How you address your loans will depend on what type of student loans they are. If they are federal student loans you have access to income-driven repayment options and loan forgiveness opportunities. Income-driven repayment options cap your payment at anywhere from 10-20% of your discretionary income, depending on which repayment plan you get on. You can learn more about income-driven repayment plans here or in my book Student Loan Solution, where I go into detail on the ins and outs of each of the four income-driven repayment plans. Besides capping your payments at a reasonable amount, by getting on an income-driven repayment plan you also start down the path of income-driven loan forgiveness. After 20-25 years of on-time payments your loans will be forgiven. You will be taxed on the amount forgiven, though, so if you do plan on taking advantage of income-driven loan forgiveness you will want to understand what you need to do to prepare for the inevitable “tax bomb.” You can also look into whether you are eligible for Public Service Loan Forgiveness, which is a difficult program to navigate but can be a huge financial benefit since your loans are forgiven tax-free after ten years of eligible payments.

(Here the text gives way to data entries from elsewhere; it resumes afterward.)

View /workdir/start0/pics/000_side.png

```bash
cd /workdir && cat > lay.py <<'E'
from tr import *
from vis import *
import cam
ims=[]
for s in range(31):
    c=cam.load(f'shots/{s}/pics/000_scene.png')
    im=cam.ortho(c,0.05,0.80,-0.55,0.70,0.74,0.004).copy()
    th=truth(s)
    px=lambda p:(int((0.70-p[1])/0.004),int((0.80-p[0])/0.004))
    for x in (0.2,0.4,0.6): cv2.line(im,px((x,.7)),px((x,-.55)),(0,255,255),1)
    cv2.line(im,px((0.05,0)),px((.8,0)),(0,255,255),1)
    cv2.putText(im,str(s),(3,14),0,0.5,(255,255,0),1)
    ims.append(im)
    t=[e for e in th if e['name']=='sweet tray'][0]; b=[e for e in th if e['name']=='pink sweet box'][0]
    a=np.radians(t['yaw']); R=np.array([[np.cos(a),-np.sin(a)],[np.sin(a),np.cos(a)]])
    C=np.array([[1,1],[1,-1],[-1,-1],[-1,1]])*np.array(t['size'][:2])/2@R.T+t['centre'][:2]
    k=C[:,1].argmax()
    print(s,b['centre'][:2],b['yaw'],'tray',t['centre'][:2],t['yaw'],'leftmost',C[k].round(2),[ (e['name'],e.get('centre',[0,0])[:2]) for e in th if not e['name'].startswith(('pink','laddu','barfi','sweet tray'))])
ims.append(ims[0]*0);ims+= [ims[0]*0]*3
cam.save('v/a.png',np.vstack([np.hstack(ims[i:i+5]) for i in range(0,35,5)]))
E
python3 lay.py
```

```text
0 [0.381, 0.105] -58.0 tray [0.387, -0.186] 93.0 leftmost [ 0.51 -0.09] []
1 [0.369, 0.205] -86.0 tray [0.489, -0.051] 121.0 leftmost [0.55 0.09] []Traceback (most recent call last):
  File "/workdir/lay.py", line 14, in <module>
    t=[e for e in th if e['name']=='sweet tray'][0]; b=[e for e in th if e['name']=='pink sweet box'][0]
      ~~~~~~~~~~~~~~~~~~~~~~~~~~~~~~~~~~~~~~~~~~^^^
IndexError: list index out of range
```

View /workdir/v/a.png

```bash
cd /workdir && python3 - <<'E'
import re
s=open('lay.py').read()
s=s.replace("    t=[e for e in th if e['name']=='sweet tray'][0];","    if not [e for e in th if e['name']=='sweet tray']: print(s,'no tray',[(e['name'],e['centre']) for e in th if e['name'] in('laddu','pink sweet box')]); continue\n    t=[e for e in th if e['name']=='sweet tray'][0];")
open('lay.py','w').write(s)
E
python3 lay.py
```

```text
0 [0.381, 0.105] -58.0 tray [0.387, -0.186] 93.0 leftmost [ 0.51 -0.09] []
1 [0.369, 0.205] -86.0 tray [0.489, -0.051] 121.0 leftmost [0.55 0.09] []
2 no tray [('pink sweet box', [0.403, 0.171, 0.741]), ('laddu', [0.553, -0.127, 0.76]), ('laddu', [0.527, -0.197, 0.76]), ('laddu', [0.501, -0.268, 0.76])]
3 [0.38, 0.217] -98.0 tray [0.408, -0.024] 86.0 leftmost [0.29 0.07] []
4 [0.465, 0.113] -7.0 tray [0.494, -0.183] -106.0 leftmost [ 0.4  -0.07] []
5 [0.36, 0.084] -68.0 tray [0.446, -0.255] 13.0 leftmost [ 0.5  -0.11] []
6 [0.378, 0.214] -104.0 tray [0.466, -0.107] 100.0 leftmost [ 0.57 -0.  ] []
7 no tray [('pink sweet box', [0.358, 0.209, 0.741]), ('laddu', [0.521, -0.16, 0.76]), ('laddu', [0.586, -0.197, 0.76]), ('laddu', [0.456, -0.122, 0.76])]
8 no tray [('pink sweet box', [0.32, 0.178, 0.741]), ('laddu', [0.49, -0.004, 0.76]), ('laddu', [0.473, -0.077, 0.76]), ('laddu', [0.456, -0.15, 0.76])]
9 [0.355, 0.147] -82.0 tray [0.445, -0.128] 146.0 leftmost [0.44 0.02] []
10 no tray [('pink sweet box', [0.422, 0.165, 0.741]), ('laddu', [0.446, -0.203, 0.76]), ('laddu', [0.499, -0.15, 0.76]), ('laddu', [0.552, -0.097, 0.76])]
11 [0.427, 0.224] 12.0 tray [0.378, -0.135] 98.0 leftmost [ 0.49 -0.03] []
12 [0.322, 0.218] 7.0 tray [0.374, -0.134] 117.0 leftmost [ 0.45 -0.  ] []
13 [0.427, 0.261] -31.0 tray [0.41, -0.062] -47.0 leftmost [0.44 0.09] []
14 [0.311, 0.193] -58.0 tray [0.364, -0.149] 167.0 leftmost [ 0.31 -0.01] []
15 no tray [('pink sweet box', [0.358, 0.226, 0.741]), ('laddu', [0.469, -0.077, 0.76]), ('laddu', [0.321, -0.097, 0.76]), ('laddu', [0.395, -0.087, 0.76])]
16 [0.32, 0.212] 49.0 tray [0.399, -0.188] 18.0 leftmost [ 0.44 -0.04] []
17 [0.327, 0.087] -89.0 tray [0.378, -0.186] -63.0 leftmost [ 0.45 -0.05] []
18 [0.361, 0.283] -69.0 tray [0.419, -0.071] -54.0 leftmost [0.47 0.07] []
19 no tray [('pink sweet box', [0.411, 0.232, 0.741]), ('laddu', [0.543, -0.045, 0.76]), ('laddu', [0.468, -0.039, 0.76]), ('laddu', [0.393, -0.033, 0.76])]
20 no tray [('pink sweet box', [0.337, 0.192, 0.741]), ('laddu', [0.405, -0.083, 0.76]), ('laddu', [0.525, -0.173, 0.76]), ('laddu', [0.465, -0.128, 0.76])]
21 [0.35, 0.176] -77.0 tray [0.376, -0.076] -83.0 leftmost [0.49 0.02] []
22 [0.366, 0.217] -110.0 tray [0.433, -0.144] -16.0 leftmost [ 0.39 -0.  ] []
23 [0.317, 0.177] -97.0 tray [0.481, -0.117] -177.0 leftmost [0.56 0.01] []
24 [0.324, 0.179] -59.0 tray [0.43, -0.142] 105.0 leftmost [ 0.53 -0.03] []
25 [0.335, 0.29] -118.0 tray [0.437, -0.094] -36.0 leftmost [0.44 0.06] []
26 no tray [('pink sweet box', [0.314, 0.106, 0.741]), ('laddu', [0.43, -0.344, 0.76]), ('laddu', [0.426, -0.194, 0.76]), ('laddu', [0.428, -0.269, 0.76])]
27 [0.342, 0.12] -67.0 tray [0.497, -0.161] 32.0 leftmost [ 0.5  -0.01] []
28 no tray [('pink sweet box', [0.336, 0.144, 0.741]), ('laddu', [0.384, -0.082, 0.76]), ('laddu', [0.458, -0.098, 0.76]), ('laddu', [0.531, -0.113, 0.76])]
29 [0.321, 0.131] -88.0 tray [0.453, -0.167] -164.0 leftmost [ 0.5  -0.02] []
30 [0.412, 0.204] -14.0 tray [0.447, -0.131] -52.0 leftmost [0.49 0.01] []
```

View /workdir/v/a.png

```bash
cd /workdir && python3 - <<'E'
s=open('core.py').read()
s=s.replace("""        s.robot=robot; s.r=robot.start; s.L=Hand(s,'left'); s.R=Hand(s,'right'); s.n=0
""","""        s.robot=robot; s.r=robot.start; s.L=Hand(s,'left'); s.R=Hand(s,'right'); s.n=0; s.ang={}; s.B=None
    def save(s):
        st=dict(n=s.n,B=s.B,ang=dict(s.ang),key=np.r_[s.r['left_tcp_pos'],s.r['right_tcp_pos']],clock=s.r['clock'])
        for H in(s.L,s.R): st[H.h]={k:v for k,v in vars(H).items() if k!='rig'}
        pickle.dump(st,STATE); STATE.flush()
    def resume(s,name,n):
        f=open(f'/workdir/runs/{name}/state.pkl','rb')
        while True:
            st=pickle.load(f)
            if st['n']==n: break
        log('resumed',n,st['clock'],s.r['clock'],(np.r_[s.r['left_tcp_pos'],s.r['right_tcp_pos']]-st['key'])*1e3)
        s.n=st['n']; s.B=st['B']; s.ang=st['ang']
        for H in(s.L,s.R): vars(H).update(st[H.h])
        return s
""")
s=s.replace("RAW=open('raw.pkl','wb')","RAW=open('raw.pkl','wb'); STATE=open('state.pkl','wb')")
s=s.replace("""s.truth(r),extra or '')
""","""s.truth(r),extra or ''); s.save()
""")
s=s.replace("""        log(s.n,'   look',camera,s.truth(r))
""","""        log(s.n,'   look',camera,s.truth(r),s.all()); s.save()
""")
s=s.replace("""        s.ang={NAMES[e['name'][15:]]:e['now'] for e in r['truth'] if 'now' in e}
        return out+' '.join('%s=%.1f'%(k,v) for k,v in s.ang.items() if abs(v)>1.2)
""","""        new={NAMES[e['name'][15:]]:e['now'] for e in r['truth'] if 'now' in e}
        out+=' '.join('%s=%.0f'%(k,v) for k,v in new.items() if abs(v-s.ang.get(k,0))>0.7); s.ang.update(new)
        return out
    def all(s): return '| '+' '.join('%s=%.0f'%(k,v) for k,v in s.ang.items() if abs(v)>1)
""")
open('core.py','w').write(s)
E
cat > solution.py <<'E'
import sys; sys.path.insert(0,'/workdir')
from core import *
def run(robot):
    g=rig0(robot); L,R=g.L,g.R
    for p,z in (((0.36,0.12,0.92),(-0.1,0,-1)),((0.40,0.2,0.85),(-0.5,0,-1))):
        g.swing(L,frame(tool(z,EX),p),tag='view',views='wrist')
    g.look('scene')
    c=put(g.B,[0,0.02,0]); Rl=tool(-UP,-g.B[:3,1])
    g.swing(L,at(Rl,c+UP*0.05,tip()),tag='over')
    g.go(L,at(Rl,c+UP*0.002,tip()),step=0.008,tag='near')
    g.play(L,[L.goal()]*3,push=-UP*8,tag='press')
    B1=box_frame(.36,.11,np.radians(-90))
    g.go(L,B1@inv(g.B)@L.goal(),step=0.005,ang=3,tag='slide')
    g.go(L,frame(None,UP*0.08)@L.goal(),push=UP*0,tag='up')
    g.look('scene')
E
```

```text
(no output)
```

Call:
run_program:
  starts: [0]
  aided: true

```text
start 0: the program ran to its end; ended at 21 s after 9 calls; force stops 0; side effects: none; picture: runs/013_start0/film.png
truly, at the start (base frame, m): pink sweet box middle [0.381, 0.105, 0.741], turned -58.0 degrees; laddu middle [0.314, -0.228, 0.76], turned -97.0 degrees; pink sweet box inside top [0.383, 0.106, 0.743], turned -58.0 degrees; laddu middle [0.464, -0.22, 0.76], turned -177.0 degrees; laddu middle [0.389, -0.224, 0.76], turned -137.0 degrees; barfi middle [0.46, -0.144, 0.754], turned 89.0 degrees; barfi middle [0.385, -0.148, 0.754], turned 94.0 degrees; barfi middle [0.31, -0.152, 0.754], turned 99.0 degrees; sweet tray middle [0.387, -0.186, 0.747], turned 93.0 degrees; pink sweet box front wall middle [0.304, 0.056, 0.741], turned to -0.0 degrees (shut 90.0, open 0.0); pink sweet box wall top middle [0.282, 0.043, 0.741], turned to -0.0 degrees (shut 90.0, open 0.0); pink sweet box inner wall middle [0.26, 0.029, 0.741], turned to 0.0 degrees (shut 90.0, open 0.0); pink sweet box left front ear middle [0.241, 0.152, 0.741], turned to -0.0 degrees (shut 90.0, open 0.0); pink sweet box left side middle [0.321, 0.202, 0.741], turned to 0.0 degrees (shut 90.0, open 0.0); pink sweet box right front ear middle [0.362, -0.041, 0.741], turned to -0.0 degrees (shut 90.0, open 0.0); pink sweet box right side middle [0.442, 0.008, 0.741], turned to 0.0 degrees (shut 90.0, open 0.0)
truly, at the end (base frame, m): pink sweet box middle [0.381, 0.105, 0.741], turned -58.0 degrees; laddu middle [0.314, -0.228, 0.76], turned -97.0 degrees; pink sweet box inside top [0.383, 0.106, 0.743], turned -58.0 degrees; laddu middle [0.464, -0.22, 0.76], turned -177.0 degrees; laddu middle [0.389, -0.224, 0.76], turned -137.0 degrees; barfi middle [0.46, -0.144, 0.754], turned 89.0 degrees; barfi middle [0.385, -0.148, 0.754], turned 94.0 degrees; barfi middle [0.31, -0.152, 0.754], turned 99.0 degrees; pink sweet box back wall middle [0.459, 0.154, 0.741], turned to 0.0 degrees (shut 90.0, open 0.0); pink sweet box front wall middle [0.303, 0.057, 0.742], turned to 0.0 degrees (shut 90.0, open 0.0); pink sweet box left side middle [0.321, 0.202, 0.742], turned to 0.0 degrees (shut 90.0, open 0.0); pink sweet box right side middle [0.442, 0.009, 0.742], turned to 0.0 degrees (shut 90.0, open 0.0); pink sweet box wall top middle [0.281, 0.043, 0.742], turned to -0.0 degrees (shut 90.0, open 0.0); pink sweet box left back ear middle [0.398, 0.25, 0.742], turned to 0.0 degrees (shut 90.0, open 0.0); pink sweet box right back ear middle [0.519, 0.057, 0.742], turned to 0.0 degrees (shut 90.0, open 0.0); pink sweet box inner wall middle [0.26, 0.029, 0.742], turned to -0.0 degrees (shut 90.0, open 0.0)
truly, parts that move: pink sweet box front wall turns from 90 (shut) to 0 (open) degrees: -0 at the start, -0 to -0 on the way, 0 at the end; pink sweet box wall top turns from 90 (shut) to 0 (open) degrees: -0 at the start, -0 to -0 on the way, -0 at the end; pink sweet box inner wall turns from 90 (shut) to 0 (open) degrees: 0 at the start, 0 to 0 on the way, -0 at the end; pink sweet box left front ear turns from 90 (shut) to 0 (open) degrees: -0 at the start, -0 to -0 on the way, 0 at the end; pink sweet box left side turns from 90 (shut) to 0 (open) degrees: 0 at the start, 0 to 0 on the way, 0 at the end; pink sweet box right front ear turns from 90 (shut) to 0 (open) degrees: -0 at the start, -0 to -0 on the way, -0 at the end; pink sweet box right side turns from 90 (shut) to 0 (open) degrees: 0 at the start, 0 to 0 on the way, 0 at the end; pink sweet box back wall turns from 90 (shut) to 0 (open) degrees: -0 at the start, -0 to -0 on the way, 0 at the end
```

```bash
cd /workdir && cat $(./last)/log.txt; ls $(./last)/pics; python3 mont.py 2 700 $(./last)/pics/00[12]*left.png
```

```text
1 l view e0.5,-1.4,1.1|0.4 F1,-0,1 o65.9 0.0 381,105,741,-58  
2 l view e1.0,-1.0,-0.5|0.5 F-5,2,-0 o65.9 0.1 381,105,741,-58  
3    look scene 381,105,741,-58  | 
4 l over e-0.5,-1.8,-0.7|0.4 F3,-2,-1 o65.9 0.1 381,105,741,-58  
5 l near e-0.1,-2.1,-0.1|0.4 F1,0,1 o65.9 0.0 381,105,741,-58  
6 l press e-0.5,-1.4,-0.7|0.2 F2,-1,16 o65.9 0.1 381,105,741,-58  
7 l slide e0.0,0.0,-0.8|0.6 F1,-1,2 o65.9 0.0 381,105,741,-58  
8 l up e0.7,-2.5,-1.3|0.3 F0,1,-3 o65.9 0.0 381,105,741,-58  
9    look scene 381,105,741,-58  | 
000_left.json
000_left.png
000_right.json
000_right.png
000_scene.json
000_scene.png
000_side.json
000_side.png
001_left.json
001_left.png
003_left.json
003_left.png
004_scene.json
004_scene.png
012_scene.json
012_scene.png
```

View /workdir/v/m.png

If you have private student loans your options are more limited. Unlike federal student loans, you will not have the right to an income-driven repayment plan or opportunities for loan forgiveness. With that in mind, working with your current lender is the first option. You will want to explain to them what you can afford to pay each month and see if they can restructure your loan so your monthly payment is affordable. Another option with private loans is to refinance them with another lender for a lower interest rate. When you do this you can also apply for loan terms that will make your monthly required payment reasonable (for example you may extend your loan to a fifteen year term instead of ten). Finally if you are really drowning and unable to work out a reasonable plan with your lender you can always talk to a debt lawyer who can negotiate on your behalf.”
*Special thanks to David Carlson for providing such an insightful and informative response to this great question!